Напряженность и недоверие между нами тает. Может быть, это сделало время, а может, пытливая серьезность старой американки. А может, город, который одинаково действует на меня и на нее.
…Этот дом не занесен ни в какие туристские реестры. Я и сама не знаю, почему я везу сюда американку. Ведь я показала ей все примечательные места. Наконец, если бы она хотела узнать о Пушкине, можно было бы повезти ее на Мойку, в квартиру-музей. Так, наверное, и сделали бы все переводчики нашего «Интуриста». Но мне дороже не тот дом, из которого вынесли великого поэта, а тот, из которого когда-то выбежал губастый, курчавый мальчик. Выбежал и пошел по Фонтанке к Коломне, чтобы затеряться в толпе горожан и бродить среди них до позднего вечера. Его, конечно, не замечали, не знали, кто он такой. И он сам еще не знал о себе ничего. Будущее только смутно предчувствовалось ему, а листок бумаги был брошен в ящик письменного стола вместе с обгрызенными гусиными перьями.
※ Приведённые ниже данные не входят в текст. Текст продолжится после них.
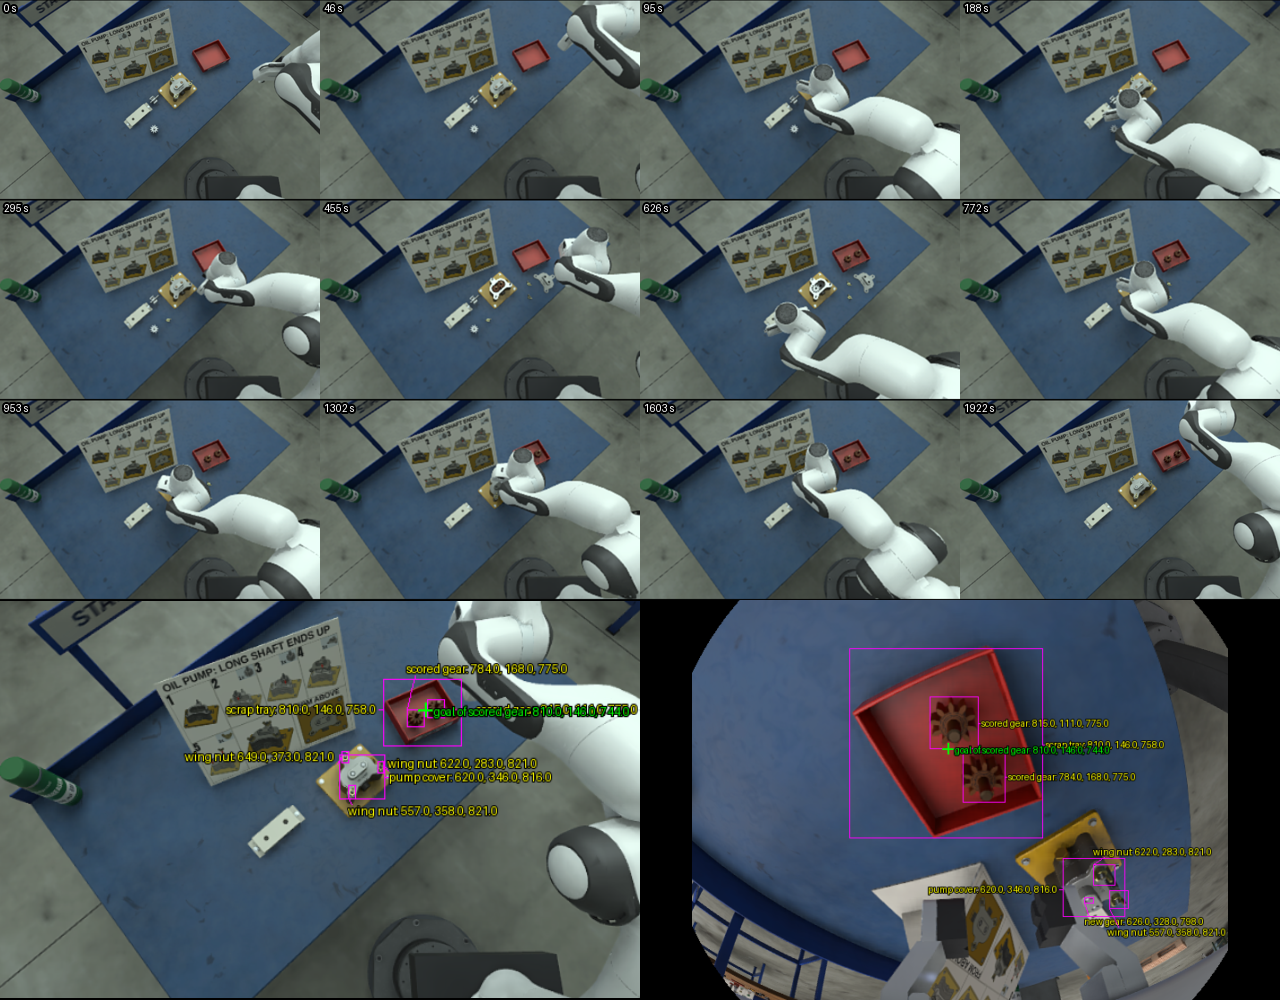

На бумаге — начало «Руслана и Людмилы».
— Разве здесь он написал свою поэму?
— Да, здесь. Ставил свечку на подоконник и писал. Вон, может, за этим, а может, за тем окном.
Есть еще одно качество, которое в глазах сухих, лишенных воображения людей, может быть, обернется недостатком: этот дом — старый, давно не ремонтированный, штукатурка облупилась на нем, и стерлись ступени каменной парадной, и потрескался в парадной камин. А кое-где от камина и вовсе отвалились куски мрамора. И, смотря на этот дом, мне легче представить себе, что в нем жил Пушкин, что по этой лестнице ходил, а к этому камину, наверное, протягивал руки.
И есть еще одно достоинство у этого дома: в нем живут люди. Хозяйки выходят на лестничные площадки и переговариваются, перегнувшись через перила. И какая-то девчонка сбегает легко по ступенькам, мы сторонимся, даем ей дорогу, она выбегает на крыльцо, и машет рукой, и кричит кому-то: «Наташка, Наташка..»
Я понимаю Соколову, она будет права, если, узнав о том, что я была здесь с американкой, станет ругать меня. Ведь есть туристы, которые только и видят что штукатурку. Сколько таких туристов я встречала! Но моя американка не такая. Не может быть такой старая американка, читающая в подлиннике Пушкина.